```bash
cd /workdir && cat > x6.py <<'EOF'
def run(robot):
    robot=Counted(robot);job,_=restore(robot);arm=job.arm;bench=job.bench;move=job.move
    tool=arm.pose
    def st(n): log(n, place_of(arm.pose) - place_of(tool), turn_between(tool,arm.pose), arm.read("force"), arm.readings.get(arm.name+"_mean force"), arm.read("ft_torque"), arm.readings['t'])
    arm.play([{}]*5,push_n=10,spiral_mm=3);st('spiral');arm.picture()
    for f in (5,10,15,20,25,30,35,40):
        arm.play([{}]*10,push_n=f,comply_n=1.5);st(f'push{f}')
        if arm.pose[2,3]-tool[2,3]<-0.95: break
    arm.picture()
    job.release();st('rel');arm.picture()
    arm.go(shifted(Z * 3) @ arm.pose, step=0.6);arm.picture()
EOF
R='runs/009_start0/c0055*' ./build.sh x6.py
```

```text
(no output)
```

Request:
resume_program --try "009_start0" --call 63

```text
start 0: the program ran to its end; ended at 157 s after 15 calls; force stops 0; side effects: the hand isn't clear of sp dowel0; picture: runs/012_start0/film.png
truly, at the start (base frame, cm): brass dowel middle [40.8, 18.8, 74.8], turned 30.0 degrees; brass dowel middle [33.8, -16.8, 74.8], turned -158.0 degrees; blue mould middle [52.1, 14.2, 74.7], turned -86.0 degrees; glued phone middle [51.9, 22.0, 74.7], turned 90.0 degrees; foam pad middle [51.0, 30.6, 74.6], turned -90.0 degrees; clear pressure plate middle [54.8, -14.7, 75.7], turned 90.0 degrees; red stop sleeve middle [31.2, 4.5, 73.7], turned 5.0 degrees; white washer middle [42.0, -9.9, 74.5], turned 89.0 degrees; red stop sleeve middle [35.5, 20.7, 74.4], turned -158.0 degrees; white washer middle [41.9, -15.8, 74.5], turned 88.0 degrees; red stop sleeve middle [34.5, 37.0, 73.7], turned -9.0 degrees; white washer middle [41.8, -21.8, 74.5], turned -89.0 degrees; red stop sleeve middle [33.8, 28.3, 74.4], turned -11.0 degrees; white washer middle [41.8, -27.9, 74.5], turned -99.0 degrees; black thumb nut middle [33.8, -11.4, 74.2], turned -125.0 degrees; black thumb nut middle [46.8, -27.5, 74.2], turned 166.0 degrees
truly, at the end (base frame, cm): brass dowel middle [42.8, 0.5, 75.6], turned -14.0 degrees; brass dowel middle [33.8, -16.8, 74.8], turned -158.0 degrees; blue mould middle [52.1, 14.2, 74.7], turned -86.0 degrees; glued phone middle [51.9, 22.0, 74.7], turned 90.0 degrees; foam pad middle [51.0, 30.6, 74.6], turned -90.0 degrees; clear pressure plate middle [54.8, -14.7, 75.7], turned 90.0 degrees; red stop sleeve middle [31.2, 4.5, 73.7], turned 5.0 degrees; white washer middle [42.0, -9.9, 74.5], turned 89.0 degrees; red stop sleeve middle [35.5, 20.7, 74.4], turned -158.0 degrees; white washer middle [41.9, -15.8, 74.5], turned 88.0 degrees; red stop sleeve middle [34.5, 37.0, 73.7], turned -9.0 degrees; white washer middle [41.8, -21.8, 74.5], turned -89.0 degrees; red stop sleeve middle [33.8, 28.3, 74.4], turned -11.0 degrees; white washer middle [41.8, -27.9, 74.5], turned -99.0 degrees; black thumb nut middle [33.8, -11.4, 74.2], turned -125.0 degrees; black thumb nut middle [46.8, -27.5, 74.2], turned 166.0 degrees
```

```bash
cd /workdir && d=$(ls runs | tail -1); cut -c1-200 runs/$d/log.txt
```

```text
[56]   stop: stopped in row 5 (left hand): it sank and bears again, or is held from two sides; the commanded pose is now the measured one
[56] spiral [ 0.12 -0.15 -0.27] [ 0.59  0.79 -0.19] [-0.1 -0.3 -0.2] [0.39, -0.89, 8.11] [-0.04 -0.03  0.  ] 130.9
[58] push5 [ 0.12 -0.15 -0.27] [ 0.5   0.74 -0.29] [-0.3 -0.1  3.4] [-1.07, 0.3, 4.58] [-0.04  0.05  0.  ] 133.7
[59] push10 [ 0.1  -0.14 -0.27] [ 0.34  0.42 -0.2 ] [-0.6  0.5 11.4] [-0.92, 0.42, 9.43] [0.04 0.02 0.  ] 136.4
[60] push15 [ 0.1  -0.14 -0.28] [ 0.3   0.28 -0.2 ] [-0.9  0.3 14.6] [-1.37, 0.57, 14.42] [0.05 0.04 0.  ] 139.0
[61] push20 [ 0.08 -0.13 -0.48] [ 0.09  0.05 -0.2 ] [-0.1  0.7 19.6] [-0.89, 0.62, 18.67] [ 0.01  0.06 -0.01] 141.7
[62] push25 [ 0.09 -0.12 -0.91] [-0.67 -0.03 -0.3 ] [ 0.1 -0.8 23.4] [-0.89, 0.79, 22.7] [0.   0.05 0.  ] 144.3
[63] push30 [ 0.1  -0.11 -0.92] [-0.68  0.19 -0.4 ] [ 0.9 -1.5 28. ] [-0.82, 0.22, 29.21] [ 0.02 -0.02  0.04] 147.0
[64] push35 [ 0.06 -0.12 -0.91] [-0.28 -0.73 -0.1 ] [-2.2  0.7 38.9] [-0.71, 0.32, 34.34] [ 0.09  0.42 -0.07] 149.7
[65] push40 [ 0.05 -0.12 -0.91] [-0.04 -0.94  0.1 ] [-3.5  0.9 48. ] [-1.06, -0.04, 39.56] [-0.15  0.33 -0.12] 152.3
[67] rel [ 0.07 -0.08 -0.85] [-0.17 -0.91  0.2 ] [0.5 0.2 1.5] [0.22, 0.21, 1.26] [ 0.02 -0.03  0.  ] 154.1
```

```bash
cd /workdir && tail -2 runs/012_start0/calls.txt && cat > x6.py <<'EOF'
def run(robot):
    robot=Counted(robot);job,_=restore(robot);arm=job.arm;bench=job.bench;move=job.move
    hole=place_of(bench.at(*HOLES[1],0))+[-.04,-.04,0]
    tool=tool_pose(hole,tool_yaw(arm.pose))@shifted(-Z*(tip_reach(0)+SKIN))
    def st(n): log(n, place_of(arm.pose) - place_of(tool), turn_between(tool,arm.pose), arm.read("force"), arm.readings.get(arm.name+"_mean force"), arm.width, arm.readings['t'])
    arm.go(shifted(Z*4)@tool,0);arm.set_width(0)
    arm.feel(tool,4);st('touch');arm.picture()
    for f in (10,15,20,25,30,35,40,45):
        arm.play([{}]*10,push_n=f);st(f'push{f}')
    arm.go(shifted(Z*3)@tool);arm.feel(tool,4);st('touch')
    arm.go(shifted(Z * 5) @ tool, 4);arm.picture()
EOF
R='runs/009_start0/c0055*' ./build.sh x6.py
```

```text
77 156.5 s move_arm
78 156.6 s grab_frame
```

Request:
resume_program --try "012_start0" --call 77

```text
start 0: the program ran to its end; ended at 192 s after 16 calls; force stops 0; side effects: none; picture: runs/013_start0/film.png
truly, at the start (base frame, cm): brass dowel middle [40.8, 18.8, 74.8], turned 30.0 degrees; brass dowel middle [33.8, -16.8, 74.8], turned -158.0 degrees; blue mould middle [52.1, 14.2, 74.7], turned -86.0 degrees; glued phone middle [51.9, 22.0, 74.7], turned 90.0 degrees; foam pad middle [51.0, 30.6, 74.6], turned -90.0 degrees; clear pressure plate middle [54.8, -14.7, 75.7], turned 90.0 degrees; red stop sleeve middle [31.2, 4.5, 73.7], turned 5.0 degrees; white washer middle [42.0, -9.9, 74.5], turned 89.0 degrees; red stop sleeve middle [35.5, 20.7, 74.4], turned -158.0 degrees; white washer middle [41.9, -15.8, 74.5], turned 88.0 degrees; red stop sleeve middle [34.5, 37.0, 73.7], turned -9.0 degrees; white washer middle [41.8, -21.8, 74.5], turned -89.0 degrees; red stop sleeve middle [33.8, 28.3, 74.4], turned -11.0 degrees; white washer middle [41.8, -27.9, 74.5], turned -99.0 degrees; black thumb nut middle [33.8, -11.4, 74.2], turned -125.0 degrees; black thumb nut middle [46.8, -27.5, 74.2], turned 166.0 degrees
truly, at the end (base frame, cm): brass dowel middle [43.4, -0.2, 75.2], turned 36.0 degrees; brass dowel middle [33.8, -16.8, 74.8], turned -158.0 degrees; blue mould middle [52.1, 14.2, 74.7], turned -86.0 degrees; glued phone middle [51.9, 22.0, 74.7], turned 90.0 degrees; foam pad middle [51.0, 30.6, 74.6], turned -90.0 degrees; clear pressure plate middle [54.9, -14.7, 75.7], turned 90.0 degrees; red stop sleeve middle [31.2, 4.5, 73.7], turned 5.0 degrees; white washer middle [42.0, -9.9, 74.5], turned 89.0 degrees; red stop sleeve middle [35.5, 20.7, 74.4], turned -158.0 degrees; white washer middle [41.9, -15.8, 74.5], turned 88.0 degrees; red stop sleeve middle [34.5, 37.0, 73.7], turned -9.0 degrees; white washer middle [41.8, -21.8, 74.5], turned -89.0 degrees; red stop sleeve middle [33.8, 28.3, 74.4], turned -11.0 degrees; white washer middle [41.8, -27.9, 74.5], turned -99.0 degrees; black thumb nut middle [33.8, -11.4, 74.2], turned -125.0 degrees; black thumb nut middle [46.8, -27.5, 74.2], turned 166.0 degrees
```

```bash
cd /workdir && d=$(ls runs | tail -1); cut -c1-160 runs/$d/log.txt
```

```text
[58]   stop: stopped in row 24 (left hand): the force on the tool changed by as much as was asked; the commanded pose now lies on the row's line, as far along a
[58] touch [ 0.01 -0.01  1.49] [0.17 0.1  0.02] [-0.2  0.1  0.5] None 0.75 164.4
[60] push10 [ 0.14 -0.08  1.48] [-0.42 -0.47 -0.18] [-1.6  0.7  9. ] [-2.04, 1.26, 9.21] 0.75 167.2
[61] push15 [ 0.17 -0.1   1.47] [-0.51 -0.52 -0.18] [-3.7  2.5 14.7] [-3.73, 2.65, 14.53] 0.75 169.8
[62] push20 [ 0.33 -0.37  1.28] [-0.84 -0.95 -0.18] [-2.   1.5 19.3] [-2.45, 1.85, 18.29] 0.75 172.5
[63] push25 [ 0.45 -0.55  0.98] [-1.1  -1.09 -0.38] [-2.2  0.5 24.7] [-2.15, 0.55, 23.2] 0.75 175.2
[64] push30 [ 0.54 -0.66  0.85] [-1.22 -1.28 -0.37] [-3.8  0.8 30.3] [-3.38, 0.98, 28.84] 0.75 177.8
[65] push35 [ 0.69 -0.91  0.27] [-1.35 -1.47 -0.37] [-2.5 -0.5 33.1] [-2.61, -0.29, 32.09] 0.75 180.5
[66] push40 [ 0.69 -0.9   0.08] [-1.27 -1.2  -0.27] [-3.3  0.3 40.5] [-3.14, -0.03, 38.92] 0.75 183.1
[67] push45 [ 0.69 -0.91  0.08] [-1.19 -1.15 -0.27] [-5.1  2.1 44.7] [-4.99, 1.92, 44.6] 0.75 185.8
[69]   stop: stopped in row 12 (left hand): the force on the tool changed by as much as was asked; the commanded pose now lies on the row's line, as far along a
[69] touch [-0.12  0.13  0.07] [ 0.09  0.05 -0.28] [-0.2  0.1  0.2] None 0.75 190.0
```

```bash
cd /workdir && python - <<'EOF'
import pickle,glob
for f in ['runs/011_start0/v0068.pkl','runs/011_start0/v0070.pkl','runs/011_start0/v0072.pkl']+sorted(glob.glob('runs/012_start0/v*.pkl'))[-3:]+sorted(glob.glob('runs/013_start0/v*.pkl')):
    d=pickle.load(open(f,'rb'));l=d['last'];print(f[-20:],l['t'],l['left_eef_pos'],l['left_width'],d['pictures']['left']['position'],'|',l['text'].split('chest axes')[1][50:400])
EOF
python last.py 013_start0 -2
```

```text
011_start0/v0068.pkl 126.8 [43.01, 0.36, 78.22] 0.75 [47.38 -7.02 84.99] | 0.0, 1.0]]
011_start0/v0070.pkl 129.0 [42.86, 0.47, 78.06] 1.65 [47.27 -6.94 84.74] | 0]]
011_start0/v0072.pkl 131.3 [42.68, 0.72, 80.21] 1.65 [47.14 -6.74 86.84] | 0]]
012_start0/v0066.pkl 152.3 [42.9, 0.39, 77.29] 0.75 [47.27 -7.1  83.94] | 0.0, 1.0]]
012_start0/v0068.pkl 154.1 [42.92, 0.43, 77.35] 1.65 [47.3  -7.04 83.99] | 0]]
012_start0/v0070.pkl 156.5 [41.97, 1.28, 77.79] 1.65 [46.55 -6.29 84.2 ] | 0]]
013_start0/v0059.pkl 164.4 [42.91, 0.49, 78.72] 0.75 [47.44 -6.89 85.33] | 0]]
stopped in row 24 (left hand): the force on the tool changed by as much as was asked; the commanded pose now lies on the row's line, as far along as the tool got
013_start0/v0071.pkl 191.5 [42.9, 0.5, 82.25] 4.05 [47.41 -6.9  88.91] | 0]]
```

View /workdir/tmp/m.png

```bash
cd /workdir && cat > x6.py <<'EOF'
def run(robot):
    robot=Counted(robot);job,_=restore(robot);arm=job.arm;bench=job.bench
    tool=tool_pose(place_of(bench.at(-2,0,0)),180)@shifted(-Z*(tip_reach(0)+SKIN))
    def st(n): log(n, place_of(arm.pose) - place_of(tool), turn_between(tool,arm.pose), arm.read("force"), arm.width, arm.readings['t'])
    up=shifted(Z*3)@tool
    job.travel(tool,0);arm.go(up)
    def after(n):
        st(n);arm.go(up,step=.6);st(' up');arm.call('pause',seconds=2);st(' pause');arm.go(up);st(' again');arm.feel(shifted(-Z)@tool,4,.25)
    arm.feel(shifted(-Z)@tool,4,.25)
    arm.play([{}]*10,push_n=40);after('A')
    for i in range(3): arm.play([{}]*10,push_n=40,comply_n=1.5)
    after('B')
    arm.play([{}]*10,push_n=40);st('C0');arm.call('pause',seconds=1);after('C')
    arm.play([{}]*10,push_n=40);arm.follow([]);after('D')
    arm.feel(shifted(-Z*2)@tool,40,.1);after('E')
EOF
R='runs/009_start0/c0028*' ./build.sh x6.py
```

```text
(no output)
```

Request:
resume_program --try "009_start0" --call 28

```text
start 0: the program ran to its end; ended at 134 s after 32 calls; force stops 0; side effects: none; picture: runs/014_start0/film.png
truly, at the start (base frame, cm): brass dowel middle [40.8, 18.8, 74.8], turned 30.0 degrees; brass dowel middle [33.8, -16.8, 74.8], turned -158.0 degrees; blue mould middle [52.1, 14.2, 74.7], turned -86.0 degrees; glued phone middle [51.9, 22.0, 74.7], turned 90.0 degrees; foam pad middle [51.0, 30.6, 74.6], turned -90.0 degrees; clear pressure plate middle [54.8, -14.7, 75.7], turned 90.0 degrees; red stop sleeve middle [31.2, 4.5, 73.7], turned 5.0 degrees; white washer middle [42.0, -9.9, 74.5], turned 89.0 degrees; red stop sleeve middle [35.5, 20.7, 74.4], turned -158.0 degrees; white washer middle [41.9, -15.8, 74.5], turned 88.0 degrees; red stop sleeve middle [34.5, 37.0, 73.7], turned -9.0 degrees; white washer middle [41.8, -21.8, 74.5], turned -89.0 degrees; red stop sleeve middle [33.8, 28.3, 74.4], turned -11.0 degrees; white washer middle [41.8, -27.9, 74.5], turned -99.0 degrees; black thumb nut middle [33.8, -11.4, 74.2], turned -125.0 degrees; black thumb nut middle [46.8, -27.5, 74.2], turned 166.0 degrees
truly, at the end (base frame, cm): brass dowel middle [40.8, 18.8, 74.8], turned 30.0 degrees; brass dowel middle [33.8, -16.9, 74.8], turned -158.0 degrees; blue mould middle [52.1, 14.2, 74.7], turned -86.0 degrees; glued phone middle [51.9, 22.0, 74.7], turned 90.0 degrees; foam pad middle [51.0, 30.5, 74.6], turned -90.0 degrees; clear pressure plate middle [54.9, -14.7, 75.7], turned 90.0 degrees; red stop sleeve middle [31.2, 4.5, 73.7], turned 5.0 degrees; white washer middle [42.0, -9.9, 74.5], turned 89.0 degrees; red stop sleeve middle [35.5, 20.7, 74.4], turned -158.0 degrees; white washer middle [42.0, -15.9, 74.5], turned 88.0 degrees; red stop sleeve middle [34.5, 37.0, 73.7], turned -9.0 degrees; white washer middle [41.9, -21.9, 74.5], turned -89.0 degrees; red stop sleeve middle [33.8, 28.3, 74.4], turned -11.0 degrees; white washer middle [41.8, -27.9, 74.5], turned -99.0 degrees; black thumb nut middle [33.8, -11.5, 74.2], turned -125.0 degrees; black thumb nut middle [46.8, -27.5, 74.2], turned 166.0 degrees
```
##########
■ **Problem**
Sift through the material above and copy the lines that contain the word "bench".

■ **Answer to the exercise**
    robot=Counted(robot);job,_=restore(robot);arm=job.arm;bench=job.bench;move=job.move
    robot=Counted(robot);job,_=restore(robot);arm=job.arm;bench=job.bench;move=job.move
    hole=place_of(bench.at(*HOLES[1],0))+[-.04,-.04,0]
    robot=Counted(robot);job,_=restore(robot);arm=job.arm;bench=job.bench
    tool=tool_pose(place_of(bench.at(-2,0,0)),180)@shifted(-Z*(tip_reach(0)+SKIN))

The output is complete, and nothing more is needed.